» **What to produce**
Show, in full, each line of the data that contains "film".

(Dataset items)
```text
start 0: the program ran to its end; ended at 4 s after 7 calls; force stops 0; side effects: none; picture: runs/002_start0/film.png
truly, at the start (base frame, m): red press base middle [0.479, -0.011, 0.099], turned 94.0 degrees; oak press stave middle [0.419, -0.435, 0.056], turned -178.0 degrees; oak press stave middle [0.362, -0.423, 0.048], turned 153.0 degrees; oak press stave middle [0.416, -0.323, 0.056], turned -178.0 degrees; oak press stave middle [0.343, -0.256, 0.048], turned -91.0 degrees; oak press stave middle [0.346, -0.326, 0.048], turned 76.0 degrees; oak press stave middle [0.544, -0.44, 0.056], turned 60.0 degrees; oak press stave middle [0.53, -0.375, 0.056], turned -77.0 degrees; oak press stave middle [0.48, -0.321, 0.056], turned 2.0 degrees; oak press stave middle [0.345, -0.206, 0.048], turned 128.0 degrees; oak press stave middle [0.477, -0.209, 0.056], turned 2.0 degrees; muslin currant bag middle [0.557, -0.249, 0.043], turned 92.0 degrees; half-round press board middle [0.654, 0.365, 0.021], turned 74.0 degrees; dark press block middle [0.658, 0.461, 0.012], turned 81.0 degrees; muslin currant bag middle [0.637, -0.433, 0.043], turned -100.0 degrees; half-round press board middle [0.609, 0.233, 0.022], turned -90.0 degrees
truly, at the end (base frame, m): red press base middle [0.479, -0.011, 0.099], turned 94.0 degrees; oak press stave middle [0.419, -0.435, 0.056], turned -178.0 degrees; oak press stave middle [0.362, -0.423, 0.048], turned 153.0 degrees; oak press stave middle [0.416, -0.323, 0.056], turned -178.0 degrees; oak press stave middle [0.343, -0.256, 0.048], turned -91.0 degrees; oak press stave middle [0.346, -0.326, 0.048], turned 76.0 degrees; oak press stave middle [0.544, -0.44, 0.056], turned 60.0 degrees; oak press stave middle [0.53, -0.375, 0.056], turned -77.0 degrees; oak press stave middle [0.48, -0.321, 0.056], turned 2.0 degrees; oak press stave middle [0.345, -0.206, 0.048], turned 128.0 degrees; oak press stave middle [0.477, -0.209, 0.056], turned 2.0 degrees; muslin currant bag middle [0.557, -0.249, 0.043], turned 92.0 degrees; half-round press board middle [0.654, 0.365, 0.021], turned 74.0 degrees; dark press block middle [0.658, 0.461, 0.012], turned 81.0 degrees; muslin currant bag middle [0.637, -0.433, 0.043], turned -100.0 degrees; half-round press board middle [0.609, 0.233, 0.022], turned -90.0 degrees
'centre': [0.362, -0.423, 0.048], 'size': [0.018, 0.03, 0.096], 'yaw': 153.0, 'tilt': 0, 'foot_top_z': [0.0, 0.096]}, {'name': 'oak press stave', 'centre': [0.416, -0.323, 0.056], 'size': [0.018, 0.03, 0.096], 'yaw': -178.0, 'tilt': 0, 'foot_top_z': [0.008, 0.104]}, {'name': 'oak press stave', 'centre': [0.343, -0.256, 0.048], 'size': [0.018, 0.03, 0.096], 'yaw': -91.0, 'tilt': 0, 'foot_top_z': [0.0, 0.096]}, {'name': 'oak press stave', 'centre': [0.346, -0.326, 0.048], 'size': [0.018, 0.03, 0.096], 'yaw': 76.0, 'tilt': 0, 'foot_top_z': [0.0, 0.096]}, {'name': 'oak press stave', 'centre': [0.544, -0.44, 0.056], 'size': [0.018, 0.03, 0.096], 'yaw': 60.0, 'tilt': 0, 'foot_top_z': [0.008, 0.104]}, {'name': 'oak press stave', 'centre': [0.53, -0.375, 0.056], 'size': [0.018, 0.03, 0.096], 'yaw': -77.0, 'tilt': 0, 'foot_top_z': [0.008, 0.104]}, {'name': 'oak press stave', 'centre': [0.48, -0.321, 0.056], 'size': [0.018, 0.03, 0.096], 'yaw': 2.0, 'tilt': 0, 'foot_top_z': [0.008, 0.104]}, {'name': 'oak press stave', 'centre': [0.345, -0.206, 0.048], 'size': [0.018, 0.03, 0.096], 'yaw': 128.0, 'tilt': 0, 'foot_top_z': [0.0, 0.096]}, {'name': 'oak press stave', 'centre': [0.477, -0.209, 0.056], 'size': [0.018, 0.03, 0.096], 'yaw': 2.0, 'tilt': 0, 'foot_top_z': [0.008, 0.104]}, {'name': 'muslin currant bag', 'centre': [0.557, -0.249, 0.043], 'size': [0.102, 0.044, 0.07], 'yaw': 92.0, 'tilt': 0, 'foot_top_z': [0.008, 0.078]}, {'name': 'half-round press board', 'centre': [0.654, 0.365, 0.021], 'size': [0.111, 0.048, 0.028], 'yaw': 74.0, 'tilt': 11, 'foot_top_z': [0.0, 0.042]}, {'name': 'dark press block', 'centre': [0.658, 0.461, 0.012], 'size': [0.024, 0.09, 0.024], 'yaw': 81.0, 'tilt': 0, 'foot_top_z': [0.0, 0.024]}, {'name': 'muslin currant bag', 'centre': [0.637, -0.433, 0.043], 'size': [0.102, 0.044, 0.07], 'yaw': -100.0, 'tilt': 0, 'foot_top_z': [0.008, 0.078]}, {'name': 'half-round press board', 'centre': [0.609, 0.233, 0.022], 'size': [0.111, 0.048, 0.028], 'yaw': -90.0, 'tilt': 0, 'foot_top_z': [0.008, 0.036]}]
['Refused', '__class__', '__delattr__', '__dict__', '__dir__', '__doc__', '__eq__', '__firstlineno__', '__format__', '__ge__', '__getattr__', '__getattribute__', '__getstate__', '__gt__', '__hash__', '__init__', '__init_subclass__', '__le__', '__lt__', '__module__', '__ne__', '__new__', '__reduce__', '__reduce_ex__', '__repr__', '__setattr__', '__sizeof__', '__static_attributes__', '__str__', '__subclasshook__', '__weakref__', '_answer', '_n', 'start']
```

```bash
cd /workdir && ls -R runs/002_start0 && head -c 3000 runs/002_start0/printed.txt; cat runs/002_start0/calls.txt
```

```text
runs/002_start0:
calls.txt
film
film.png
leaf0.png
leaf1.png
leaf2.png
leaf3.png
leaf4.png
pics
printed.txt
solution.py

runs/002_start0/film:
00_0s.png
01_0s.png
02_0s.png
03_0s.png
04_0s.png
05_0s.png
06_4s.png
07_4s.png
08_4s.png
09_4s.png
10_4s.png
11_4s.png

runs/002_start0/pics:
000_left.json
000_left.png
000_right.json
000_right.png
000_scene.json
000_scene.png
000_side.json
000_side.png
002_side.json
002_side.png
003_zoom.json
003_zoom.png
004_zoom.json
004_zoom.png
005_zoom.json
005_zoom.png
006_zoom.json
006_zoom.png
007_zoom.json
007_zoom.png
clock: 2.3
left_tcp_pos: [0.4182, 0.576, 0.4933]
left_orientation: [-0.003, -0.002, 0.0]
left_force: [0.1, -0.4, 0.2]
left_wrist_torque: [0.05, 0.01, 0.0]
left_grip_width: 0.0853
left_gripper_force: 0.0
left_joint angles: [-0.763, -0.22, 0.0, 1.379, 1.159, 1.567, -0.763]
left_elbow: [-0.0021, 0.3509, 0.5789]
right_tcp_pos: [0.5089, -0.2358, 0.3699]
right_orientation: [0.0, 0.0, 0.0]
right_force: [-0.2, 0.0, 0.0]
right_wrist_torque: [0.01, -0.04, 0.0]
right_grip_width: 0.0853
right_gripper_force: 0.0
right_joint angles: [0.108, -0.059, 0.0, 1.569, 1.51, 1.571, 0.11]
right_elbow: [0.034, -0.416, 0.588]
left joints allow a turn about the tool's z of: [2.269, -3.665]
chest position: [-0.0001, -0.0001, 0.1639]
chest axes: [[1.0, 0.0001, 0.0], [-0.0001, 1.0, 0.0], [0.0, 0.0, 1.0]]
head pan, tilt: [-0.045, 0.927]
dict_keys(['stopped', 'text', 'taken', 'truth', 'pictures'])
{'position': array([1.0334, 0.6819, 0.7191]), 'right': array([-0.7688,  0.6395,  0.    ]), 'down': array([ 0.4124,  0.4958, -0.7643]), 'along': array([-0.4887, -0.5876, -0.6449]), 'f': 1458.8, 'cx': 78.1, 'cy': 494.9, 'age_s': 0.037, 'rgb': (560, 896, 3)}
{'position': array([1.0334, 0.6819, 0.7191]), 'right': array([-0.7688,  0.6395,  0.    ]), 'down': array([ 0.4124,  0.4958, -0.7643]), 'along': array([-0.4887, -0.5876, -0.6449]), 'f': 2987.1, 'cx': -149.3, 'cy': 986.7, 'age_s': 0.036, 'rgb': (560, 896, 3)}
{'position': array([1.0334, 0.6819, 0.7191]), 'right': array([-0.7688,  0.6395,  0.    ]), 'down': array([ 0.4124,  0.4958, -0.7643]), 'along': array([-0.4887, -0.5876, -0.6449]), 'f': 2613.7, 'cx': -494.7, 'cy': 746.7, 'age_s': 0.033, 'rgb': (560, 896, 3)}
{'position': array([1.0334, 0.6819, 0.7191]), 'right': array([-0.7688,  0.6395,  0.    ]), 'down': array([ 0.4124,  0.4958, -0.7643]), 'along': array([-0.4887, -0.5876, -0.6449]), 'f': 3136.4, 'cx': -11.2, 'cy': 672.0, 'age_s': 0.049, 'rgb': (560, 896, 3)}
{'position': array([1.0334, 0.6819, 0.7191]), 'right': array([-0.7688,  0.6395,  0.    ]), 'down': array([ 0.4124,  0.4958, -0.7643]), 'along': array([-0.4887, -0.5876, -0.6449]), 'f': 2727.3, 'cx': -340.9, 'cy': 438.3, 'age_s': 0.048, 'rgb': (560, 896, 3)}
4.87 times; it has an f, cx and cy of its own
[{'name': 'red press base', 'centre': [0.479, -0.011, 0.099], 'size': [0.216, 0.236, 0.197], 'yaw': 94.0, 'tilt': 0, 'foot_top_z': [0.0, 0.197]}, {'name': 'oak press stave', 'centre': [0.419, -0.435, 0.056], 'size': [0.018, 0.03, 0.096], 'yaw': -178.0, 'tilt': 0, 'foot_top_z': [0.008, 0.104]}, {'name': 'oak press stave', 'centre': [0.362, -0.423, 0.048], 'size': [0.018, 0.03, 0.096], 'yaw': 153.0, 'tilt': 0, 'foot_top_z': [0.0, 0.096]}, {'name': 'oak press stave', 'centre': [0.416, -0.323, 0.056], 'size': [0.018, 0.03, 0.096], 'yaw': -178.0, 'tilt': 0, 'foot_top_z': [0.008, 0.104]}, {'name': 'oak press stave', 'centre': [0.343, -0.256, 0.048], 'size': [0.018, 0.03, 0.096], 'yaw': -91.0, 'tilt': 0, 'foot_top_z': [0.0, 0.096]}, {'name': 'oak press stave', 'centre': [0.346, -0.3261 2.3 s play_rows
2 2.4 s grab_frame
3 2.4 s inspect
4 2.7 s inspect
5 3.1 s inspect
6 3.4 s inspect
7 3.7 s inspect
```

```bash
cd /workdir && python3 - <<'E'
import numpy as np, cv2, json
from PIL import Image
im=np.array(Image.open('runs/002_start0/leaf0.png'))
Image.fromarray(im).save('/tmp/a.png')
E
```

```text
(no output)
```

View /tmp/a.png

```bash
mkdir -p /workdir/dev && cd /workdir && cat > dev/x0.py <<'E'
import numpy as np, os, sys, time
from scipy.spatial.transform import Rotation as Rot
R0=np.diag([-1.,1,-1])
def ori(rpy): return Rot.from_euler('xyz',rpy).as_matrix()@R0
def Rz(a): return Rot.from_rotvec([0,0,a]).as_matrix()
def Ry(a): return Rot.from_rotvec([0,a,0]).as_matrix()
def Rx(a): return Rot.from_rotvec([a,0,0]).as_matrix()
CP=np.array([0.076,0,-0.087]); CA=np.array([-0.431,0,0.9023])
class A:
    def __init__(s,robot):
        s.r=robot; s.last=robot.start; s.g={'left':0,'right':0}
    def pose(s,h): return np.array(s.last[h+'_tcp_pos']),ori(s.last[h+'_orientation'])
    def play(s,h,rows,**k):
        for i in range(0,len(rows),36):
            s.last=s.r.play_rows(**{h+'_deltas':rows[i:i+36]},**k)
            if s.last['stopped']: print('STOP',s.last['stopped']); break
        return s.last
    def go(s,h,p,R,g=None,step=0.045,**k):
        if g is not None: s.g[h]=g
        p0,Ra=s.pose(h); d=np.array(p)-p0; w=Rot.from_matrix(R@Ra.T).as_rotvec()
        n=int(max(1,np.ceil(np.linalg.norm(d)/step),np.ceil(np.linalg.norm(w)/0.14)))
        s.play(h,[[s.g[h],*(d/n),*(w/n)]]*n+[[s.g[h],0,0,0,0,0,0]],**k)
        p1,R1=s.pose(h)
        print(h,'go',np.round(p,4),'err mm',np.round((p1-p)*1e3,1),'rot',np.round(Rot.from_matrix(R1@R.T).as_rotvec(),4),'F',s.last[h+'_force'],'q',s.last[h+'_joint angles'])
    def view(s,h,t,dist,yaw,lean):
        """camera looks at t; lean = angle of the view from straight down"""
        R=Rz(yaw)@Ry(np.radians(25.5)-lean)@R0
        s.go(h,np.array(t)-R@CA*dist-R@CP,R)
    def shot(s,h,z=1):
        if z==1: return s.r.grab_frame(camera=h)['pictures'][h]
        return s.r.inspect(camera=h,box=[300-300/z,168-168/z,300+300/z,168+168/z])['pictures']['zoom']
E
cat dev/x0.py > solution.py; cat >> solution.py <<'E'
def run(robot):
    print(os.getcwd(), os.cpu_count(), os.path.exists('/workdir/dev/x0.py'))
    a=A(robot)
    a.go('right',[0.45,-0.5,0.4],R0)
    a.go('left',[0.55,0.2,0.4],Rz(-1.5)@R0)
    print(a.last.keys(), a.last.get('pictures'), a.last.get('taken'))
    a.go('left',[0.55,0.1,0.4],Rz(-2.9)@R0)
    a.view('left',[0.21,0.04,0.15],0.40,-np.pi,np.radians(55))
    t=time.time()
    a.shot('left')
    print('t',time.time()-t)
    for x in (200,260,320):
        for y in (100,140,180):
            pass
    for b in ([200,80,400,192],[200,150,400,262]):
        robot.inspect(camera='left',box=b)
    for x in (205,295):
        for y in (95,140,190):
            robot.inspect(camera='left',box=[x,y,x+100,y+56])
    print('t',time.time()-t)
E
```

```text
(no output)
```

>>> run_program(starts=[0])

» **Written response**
start 0: the program ran to its end; ended at 4 s after 7 calls; force stops 0; side effects: none; picture: runs/002_start0/film.png
film
film.png
runs/002_start0/film:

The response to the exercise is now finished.